A dispute over when a community infrastructure levy (CIL) is due to be paid has left a Somerset developer with a bill for hundreds of thousands of pounds.

The levy is a relatively new charge made by local authorities on new developments in their area and is used to fund local infrastructure. It only applies in areas where the local authority has consulted on and published a charge sheet setting out the levy’s cost.

Oval Estates, which is in the process of developing a housing estate in Radstock, Somerset, has been challenging Bath and North East Somerset Council’s decision to issue it with a notice to pay a levy of £874,83.78.

It doesn’t dispute that it is liable to pay a levy, but claims that, as the development is being built in stages, it is entitled to pay the levy in stages too.

However, in a ruling this week, a High Court judge sitting in Cardiff rejected this argument.

In his ruling High Court judge Mr Justice Swift stated that, if the development is indeed taking place “pursuant to phased planning permission” then the rules allow the levy to be phased too.

The development wasn’t initially intended to be phased, but now it is being developed in stages.

There is no dispute that Oval was liable to pay a levy – it has signed an agreement to that effect in April 2017.

So the question that needs to be answered is: at what point did Oval become liable to pay the levy? When it was a staged development, or when it wasn’t?

As in many developments, the planning permission history is complicated. However, the judge’s ruling is clear. Payment became due when work started, and at that point it wasn’t a staged development, so the payment of the levy shouldn’t be staged either.

“My conclusion is that this challenge fails,” he wrote in the judgment.

“When on 15 October 2018, work on the development commenced Oval became liable to pay CIL in respect of the whole development.

“As at 15 October 2018, the chargeable development was the development permitted by the March 2016 planning permission. That planning permission was not a phased planning permission.

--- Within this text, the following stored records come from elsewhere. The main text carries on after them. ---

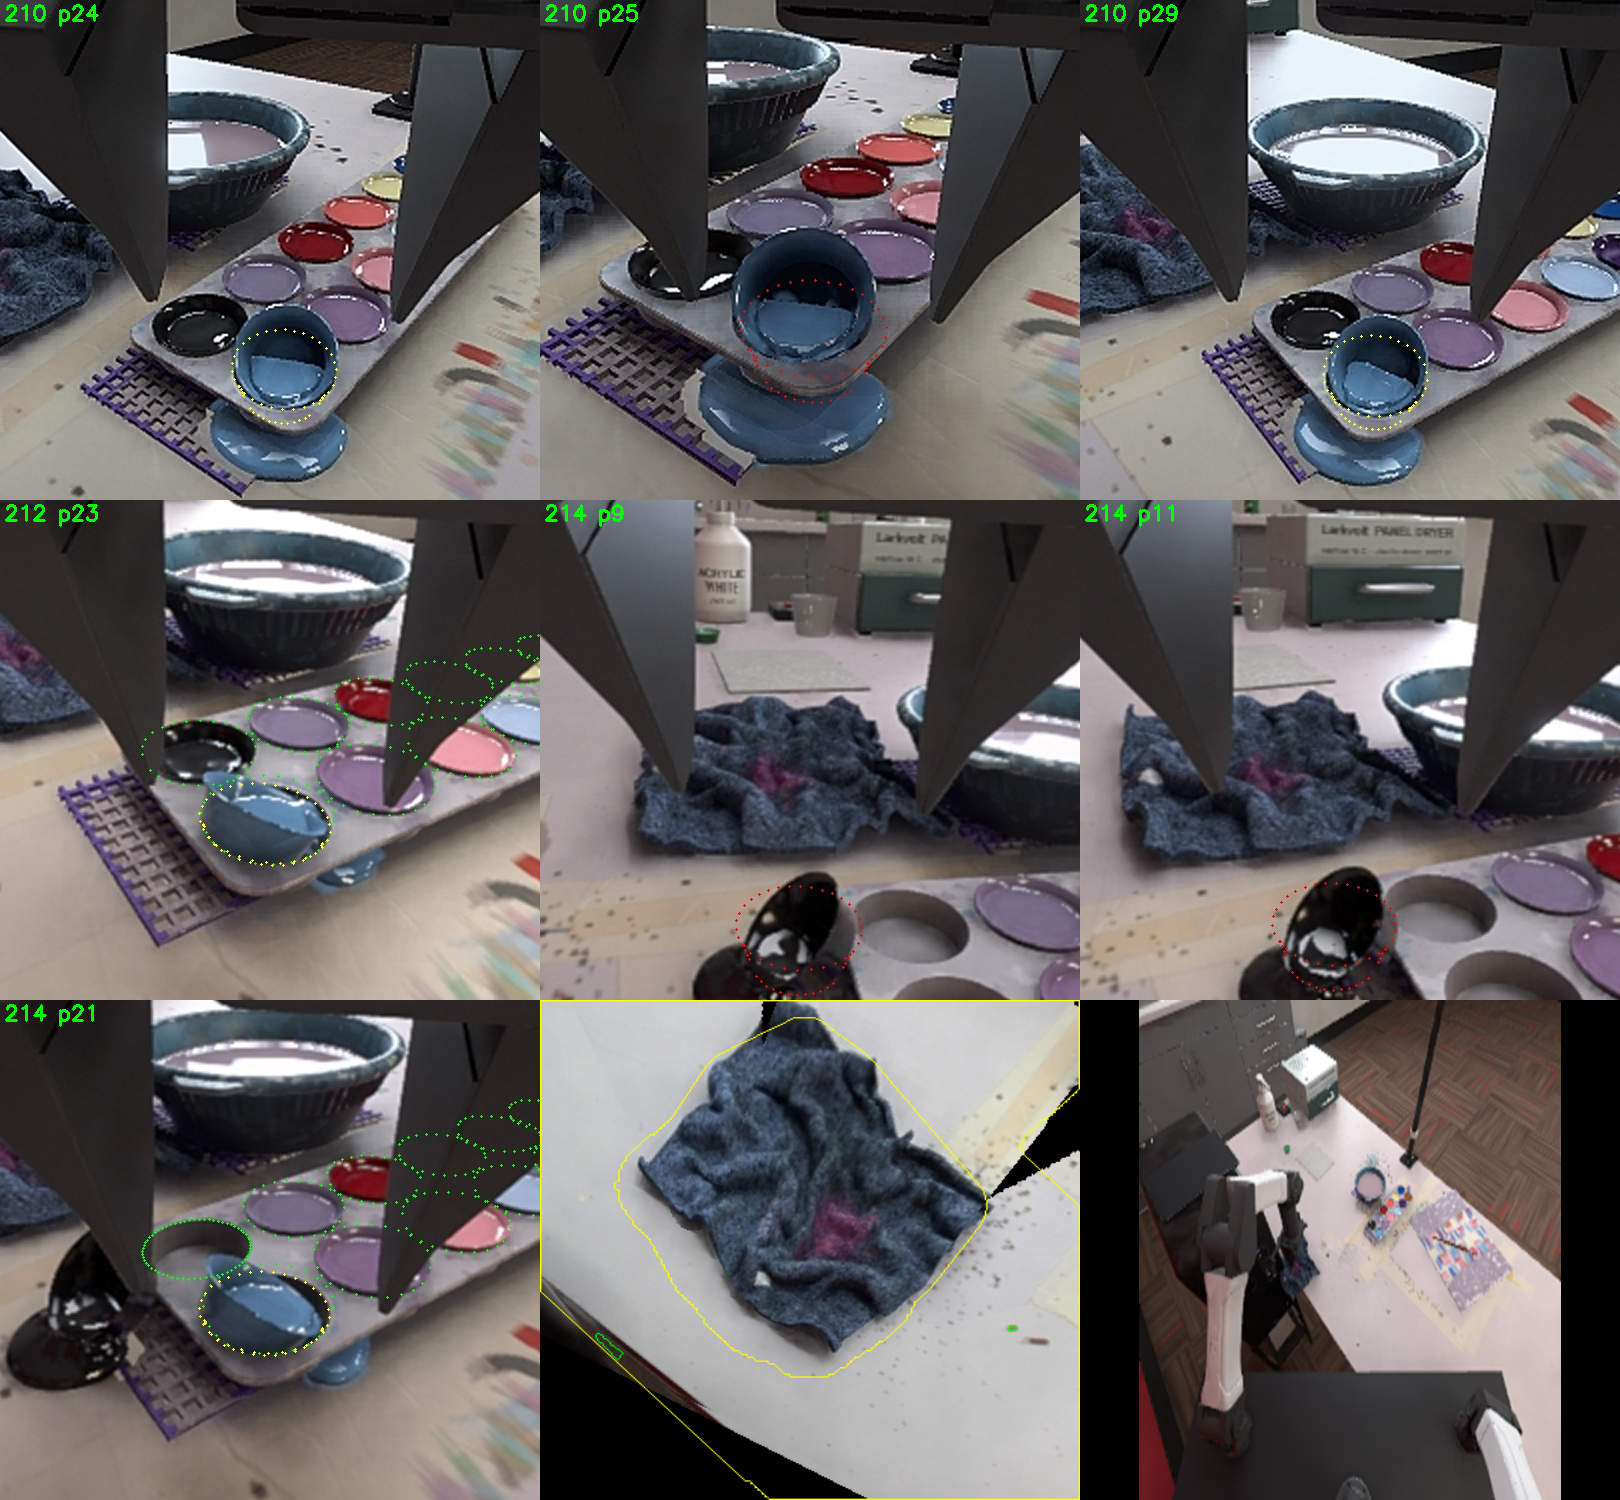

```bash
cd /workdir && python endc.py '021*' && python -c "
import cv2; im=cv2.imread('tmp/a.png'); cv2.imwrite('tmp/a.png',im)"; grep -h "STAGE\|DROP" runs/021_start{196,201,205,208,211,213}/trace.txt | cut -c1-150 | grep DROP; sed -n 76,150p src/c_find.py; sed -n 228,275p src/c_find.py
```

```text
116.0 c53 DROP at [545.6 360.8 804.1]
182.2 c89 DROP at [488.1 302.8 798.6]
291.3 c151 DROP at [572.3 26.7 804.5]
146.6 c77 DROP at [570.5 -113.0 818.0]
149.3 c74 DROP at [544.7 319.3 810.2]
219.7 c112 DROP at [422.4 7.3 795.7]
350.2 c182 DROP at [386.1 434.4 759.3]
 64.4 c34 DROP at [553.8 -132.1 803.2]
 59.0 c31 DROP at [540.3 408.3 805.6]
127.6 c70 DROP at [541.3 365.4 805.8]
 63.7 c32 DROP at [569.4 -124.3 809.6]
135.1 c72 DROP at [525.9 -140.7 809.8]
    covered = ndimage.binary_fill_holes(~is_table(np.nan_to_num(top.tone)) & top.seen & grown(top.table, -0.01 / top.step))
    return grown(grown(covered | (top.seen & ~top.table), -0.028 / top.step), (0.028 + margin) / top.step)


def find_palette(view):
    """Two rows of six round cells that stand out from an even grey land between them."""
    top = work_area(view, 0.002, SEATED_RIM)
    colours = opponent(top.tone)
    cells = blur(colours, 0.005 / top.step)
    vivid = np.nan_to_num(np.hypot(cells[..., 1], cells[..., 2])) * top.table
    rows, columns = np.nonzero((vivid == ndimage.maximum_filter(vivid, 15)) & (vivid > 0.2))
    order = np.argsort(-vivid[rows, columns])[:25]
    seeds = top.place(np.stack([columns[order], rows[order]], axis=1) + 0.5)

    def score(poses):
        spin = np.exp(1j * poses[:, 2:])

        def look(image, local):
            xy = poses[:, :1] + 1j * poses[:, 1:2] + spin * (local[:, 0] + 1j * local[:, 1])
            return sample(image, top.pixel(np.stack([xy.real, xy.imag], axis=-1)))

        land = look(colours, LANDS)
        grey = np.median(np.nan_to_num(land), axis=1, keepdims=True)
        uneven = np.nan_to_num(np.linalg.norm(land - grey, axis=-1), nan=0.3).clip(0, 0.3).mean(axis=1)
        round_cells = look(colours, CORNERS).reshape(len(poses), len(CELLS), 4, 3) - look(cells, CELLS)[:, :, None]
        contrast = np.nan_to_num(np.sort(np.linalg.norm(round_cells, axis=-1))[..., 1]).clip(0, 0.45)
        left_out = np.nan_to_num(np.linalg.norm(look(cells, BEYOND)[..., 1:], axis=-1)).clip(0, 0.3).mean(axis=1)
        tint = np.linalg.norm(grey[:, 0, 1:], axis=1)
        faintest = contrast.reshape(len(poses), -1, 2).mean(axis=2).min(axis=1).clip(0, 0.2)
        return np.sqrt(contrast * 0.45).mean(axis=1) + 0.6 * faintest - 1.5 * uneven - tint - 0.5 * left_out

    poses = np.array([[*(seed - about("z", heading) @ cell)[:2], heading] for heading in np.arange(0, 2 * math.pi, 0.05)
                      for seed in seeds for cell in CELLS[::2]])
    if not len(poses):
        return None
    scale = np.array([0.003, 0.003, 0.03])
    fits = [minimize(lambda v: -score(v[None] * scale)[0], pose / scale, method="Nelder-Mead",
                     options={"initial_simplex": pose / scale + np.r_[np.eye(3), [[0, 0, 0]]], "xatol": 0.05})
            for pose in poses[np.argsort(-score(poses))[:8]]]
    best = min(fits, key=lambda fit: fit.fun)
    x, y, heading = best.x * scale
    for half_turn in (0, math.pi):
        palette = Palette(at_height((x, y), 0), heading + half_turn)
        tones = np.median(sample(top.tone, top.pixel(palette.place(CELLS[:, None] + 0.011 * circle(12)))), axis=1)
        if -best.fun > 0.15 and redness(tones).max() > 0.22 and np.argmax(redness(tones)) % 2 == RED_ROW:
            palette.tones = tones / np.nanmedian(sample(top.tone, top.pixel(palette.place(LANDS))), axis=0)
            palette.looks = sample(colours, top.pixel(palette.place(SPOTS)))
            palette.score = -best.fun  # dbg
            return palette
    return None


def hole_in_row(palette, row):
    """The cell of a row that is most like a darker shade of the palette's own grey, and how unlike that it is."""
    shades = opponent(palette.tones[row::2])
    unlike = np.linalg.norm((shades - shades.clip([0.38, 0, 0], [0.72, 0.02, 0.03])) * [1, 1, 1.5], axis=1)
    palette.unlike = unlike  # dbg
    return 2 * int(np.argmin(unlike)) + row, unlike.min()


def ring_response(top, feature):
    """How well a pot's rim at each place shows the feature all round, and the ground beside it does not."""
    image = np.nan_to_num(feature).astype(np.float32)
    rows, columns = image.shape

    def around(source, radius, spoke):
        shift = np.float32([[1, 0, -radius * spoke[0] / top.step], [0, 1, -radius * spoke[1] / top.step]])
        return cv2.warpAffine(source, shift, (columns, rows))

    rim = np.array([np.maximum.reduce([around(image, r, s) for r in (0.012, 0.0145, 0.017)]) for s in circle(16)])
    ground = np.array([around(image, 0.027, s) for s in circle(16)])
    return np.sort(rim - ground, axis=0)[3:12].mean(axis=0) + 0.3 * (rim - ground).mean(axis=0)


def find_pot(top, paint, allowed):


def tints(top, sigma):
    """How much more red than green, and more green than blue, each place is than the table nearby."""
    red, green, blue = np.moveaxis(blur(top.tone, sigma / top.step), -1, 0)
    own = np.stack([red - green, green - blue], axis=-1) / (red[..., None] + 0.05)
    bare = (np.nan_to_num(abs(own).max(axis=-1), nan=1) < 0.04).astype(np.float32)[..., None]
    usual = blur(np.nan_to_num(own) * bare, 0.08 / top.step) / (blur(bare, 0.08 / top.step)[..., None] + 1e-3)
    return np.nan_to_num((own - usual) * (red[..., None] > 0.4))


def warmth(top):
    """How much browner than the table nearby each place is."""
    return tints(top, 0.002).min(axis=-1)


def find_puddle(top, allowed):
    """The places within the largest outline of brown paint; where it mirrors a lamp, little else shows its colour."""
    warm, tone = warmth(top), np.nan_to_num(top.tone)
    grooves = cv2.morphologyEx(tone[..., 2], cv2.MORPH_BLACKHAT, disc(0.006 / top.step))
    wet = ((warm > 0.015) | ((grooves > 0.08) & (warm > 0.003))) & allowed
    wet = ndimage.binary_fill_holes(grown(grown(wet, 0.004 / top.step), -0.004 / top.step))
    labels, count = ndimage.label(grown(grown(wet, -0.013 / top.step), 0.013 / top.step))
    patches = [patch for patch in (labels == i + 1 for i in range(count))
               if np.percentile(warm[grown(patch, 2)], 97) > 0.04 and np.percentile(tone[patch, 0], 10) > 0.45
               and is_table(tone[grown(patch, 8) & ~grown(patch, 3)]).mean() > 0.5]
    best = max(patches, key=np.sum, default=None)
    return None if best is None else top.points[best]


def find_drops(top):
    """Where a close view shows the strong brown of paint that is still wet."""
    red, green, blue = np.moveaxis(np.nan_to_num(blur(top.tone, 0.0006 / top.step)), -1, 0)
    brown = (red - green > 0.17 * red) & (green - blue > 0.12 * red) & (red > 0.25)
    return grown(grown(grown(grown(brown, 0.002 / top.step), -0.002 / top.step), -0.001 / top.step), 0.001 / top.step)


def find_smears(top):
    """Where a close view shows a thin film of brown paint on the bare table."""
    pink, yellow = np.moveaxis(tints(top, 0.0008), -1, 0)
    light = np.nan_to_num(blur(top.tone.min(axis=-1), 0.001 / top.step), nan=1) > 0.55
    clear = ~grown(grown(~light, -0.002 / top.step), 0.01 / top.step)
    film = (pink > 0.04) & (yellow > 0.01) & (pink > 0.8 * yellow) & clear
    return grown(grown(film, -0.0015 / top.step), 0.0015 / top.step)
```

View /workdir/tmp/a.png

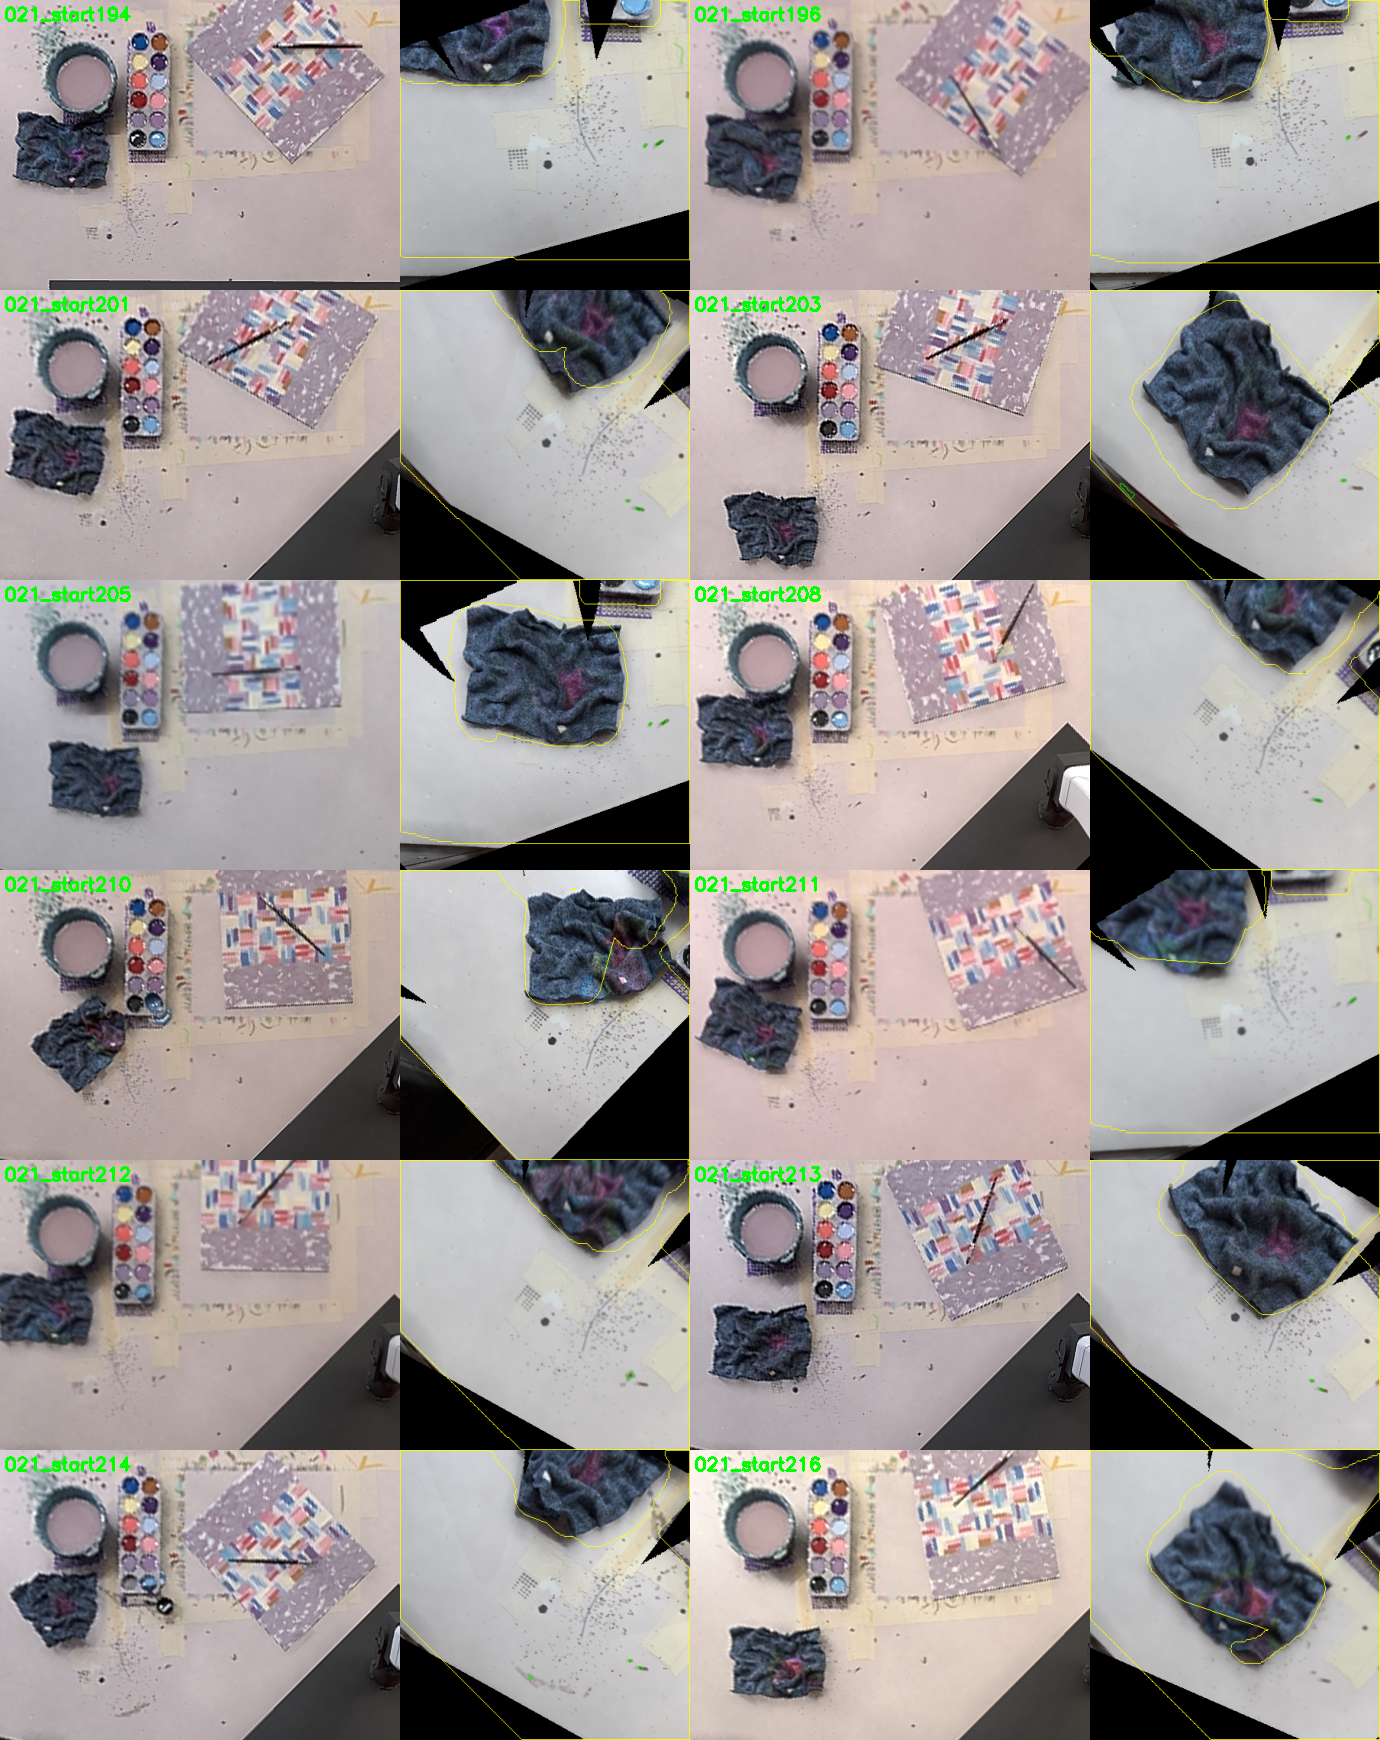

“The non-material change to the planning permission, subsequently authorised by the council in February 2019, months after the commencement of work, did not alter the position.”

In his ruling he sad that there was a “proposed phasing plan” in existence earlier in the process “but the description of the plan as a ‘proposed’ plan makes it evident that the plan was not an agreed document.”


Oval Estates (St Peter’s) Ltd v Bath & North East Somerset Council

Timothy Leader (instructed by  Temple Bright Solicitors) for the claimant
Daniel Stedman Jones (instructed by the Legal Dept., Bath & North-East Somerset Council) for the defendant

Planing Court (Cardiff Civil Justice Centre, Swift J)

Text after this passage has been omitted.